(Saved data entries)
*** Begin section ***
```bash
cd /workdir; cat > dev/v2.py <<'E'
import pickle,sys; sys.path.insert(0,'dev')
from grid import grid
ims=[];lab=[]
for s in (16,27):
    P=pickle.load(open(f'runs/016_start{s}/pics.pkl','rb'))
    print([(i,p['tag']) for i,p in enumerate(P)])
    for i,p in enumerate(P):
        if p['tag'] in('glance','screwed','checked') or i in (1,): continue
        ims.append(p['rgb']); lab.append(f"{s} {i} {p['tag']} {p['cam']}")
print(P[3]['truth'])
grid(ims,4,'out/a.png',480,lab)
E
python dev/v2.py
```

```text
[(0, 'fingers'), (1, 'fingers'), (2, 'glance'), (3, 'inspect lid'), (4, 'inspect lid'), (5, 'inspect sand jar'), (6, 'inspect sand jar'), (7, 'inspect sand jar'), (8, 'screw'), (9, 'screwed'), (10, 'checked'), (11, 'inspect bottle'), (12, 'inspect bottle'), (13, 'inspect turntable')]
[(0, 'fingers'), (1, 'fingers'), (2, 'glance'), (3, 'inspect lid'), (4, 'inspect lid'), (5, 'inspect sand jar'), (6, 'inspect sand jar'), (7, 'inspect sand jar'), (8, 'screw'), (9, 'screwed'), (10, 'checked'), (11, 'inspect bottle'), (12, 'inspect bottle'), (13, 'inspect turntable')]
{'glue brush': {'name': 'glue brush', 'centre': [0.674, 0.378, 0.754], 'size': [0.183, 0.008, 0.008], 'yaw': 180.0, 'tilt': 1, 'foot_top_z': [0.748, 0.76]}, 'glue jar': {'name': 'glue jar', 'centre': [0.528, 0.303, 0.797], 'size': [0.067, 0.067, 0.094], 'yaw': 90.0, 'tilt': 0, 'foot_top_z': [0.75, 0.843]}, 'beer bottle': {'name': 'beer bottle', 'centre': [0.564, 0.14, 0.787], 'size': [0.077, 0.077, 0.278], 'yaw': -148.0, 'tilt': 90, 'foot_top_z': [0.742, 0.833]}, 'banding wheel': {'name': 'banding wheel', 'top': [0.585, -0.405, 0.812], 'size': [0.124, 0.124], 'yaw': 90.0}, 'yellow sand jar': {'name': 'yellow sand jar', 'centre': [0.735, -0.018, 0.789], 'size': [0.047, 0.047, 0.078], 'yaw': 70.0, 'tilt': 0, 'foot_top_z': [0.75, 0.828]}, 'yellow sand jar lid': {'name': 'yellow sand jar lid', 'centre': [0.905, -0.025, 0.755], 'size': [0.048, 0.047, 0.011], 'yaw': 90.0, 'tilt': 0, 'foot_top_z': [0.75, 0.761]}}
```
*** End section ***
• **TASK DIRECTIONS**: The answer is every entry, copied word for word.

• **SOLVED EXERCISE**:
```bash
cd /workdir; cat > dev/v2.py <<'E'
import pickle,sys; sys.path.insert(0,'dev')
from grid import grid
ims=[];lab=[]
for s in (16,27):
    P=pickle.load(open(f'runs/016_start{s}/pics.pkl','rb'))
    print([(i,p['tag']) for i,p in enumerate(P)])
    for i,p in enumerate(P):
        if p['tag'] in('glance','screwed','checked') or i in (1,): continue
        ims.append(p['rgb']); lab.append(f"{s} {i} {p['tag']} {p['cam']}")
print(P[3]['truth'])
grid(ims,4,'out/a.png',480,lab)
E
python dev/v2.py
```

```text
[(0, 'fingers'), (1, 'fingers'), (2, 'glance'), (3, 'inspect lid'), (4, 'inspect lid'), (5, 'inspect sand jar'), (6, 'inspect sand jar'), (7, 'inspect sand jar'), (8, 'screw'), (9, 'screwed'), (10, 'checked'), (11, 'inspect bottle'), (12, 'inspect bottle'), (13, 'inspect turntable')]
[(0, 'fingers'), (1, 'fingers'), (2, 'glance'), (3, 'inspect lid'), (4, 'inspect lid'), (5, 'inspect sand jar'), (6, 'inspect sand jar'), (7, 'inspect sand jar'), (8, 'screw'), (9, 'screwed'), (10, 'checked'), (11, 'inspect bottle'), (12, 'inspect bottle'), (13, 'inspect turntable')]
{'glue brush': {'name': 'glue brush', 'centre': [0.674, 0.378, 0.754], 'size': [0.183, 0.008, 0.008], 'yaw': 180.0, 'tilt': 1, 'foot_top_z': [0.748, 0.76]}, 'glue jar': {'name': 'glue jar', 'centre': [0.528, 0.303, 0.797], 'size': [0.067, 0.067, 0.094], 'yaw': 90.0, 'tilt': 0, 'foot_top_z': [0.75, 0.843]}, 'beer bottle': {'name': 'beer bottle', 'centre': [0.564, 0.14, 0.787], 'size': [0.077, 0.077, 0.278], 'yaw': -148.0, 'tilt': 90, 'foot_top_z': [0.742, 0.833]}, 'banding wheel': {'name': 'banding wheel', 'top': [0.585, -0.405, 0.812], 'size': [0.124, 0.124], 'yaw': 90.0}, 'yellow sand jar': {'name': 'yellow sand jar', 'centre': [0.735, -0.018, 0.789], 'size': [0.047, 0.047, 0.078], 'yaw': 70.0, 'tilt': 0, 'foot_top_z': [0.75, 0.828]}, 'yellow sand jar lid': {'name': 'yellow sand jar lid', 'centre': [0.905, -0.025, 0.755], 'size': [0.048, 0.047, 0.011], 'yaw': 90.0, 'tilt': 0, 'foot_top_z': [0.75, 0.761]}}
```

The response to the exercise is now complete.